CUBA NEWS
June 9, 2004

CUBA NEWS
The Miami Herald

Cuba has harsh words for Reagan

Posted on Tue, Jun. 08, 2004.

HAVANA - (AP) -- The Cuban government harshly criticized former President Ronald Reagan and his policies on Monday, saying he should ''never have been born'' as it issued its first public reaction to Reagan's death.

''With as forgetful and irresponsible as he was, he forgot to take his worst works to the grave,'' the government's Radio Reloj station said of Reagan in an editorial broadcast across the Caribbean island.

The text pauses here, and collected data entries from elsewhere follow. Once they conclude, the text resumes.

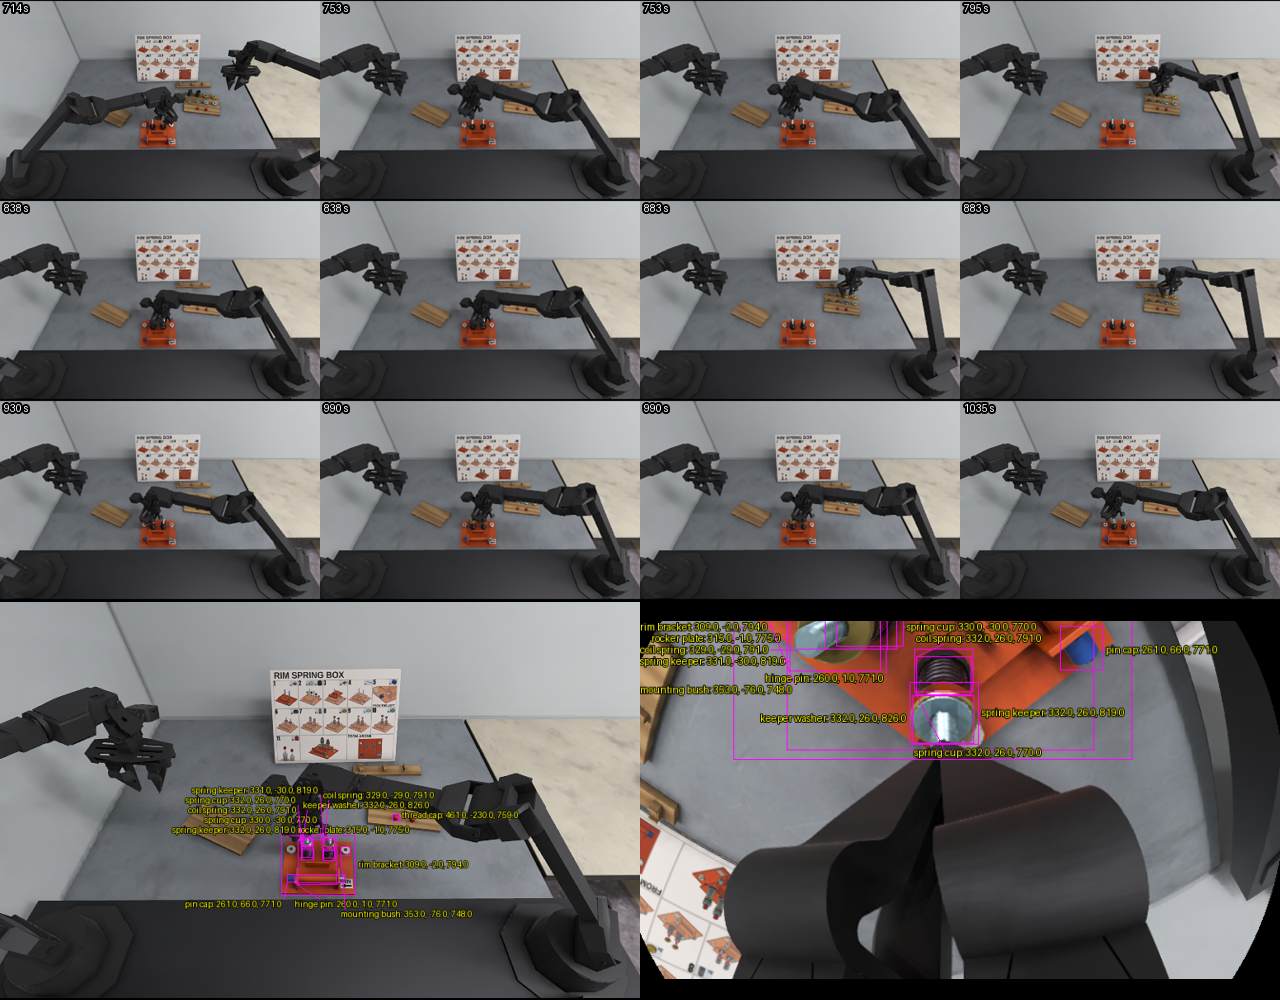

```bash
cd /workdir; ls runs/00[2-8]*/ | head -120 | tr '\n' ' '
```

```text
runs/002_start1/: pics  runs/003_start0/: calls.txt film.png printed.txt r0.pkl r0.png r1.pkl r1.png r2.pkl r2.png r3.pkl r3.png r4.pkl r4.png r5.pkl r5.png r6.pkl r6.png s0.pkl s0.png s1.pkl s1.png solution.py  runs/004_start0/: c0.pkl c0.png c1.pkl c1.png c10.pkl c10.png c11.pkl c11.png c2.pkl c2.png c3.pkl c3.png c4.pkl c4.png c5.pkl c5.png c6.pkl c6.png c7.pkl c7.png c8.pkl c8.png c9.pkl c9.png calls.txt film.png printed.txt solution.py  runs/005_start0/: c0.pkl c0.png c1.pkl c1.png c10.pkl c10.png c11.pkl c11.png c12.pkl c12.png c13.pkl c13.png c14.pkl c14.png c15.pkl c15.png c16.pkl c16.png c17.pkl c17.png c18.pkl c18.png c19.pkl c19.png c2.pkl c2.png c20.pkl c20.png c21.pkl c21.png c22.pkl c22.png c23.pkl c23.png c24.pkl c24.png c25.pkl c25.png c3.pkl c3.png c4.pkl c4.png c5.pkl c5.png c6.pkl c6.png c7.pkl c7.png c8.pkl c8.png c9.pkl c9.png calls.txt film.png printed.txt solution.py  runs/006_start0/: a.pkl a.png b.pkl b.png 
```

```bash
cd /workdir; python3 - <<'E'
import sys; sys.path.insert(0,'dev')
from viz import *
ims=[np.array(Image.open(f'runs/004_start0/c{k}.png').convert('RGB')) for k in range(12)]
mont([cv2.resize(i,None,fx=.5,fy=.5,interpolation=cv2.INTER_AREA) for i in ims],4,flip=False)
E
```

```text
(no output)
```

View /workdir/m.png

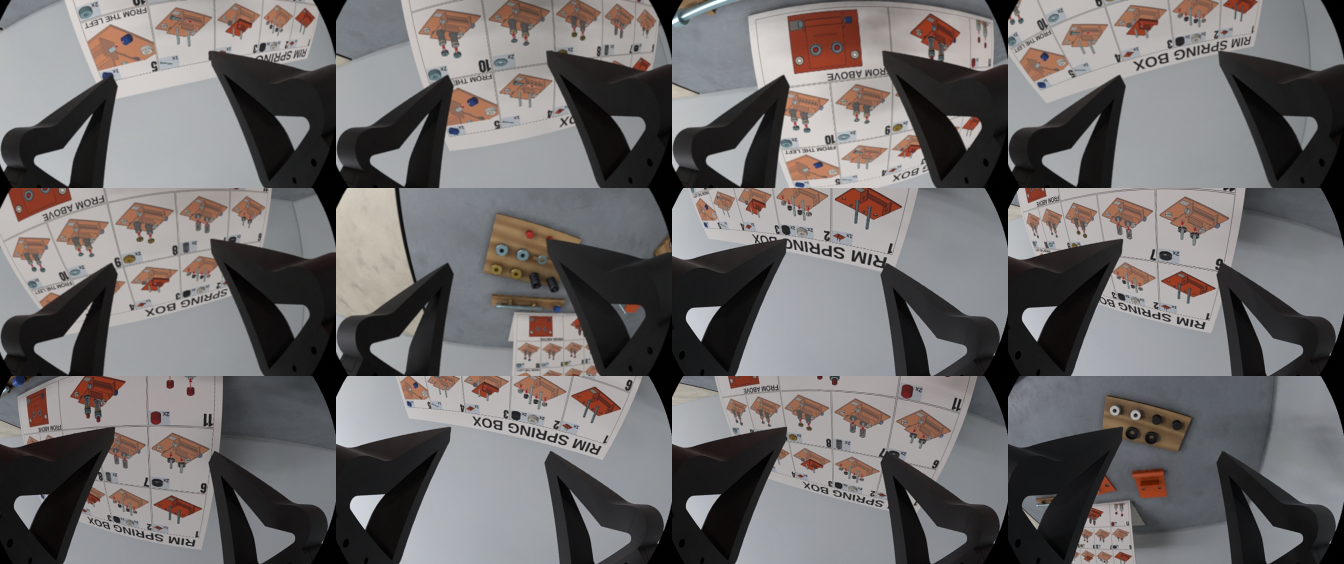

The statement -- the first reaction from Fidel Castro's government to the former American leader's death on Saturday -- did not mention Cuba's icy relationship with the United States under Reagan, a staunch foe of communism.

Bush, Kerry spark renewed Cuba debate

By Lesley Clark And Elaine De Valle. lclark@herald.com. Posted on Mon, Jun. 07, 2004.

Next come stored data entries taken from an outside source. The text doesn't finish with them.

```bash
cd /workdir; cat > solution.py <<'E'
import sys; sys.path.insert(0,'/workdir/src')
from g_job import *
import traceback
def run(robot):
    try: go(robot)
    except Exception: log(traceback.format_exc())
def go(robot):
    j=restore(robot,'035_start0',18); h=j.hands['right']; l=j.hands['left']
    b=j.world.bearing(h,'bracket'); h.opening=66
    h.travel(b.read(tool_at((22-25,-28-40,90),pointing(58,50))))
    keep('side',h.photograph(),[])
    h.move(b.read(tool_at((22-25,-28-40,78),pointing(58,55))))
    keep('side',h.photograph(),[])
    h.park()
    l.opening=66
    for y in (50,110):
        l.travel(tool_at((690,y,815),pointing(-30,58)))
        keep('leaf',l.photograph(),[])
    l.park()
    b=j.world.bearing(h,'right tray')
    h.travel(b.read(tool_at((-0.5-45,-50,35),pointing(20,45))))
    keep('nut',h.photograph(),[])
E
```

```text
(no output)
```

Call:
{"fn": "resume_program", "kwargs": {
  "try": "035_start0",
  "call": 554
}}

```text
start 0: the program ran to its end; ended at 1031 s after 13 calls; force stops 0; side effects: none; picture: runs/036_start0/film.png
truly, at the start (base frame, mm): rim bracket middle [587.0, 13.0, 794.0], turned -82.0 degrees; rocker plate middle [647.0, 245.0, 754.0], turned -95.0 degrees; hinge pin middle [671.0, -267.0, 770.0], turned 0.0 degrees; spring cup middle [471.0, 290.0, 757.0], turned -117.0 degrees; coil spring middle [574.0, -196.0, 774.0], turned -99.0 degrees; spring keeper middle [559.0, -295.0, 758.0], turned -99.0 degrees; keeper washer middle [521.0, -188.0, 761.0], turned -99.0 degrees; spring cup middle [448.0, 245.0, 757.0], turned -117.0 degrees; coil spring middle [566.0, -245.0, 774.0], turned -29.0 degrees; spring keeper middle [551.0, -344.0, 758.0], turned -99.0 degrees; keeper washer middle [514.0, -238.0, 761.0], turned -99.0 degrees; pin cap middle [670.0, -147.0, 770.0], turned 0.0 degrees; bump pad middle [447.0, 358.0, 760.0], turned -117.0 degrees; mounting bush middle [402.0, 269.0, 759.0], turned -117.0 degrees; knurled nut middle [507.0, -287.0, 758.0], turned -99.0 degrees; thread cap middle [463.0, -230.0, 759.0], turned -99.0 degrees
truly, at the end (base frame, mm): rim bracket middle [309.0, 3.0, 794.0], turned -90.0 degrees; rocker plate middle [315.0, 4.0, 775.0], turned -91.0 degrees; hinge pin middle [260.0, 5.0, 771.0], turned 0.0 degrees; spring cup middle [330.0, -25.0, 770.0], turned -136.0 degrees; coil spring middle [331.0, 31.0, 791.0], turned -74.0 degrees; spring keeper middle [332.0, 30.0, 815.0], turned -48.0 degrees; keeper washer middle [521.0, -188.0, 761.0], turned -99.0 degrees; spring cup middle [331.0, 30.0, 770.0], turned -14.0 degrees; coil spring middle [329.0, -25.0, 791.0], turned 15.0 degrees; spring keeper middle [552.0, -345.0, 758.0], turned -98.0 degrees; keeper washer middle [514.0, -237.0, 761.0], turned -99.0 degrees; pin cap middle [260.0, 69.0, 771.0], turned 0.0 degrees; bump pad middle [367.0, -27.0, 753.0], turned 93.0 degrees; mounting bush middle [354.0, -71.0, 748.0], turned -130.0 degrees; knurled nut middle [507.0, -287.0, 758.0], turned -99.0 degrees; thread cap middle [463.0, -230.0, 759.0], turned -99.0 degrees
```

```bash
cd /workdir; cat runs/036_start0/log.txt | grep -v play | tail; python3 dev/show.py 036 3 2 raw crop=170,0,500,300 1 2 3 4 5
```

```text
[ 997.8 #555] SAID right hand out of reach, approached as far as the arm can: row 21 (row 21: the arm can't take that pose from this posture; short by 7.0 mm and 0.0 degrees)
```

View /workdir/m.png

The last politician in Miami to criticize U.S. policy against Fidel Castro and call for a new way was defeated in a landslide.

Now Democrat John Kerry has assailed President Bush's recent crackdown on travel and gifts to people on the island, saying it's too punitive on Cuban Americans and their relatives across the Florida Straits. Last week Kerry said he would encourage what he called ''principled travel'' to the island and lift the cap on gifts. He also said he would push for greater international cooperation and condemnation of Castro.

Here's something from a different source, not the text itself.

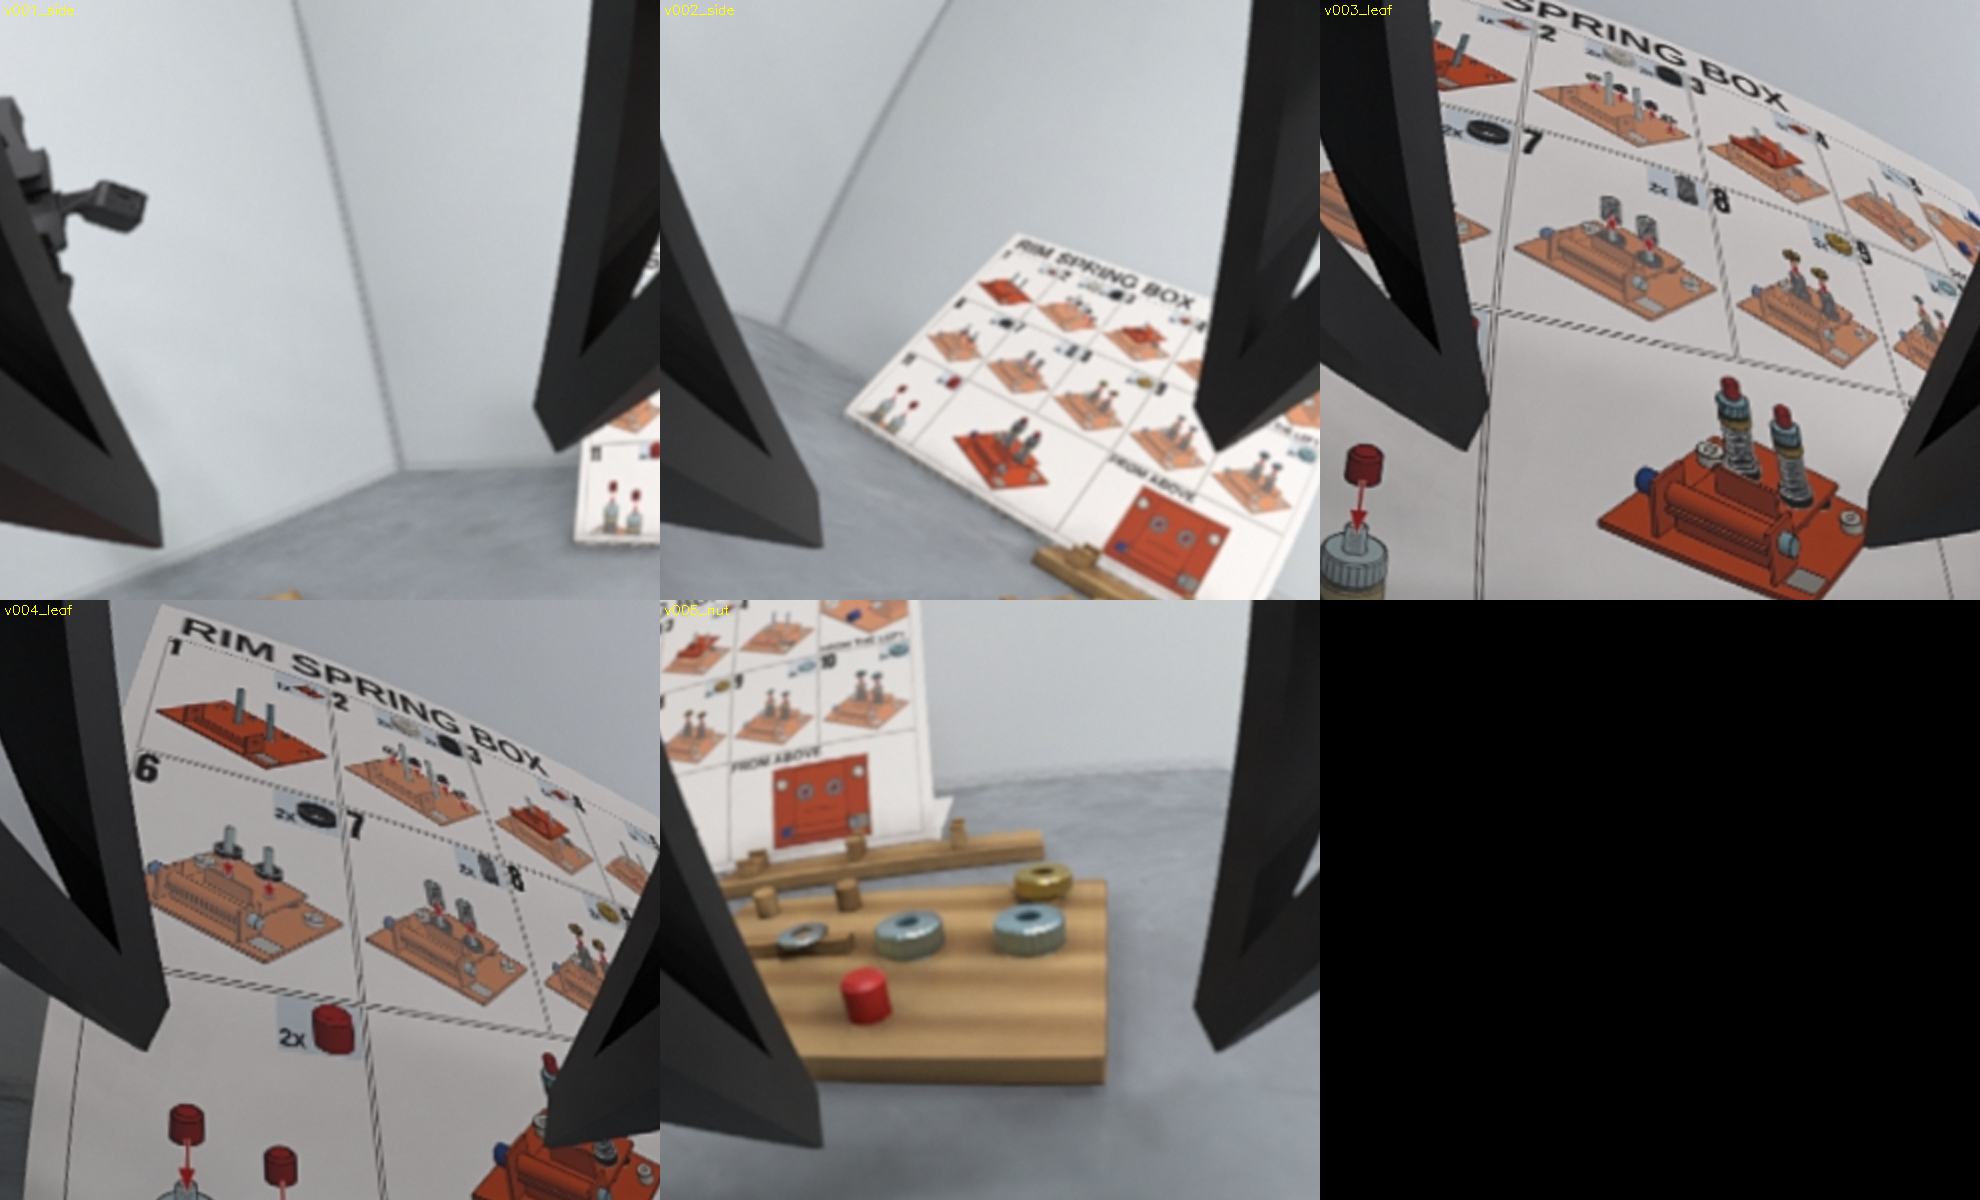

Democrats warned Sunday against drawing comparisons to former state Rep. Annie Betancourt's failed bid for an open congressional seat in November 2002.

Kerry isn't calling for an end to the U.S. trade embargo, as Betancourt had suggested. And U.S. Rep. Mario Díaz-Balart, who defeated Betancourt, had a hand as a state House member in ensuring that the newly created congressional district he won was reliably Republican.

But the Betancourt-Díaz-Balart race was notable for sparking what observers said was an unprecedented public debate in Miami over U.S.-Cuba policy and how best to oust Castro.

DIVERGENT VIEWS

The dialogue centered on two polarized approaches: exiles who believe the only way to force Castro out is to tighten an economic stranglehold, and moderates who generally back the U.S. trade embargo but want to be able to visit and help relatives financially.

Bush -- pressured by hard-line exile groups that had expected more action from the Republican who came into office with promises of strong sanctions -- has sided with those on the right, though he hasn't given them everything they wanted.

Some support ending remittances entirely and restricting travel even further.

Bush last month announced a boost in aid to dissidents on the island and a renewed effort to broadcast Cuban government-jammed Radio and TV Martí -- along with cutting back travel to once every three years and clamping down on those who can receive cash assistance from U.S. relatives.

NEW OPENING

Some Democrats suggest that by playing to the conservative base, Bush has carved out an opening among more moderate Cuban Americans who want to travel back to the island and help family.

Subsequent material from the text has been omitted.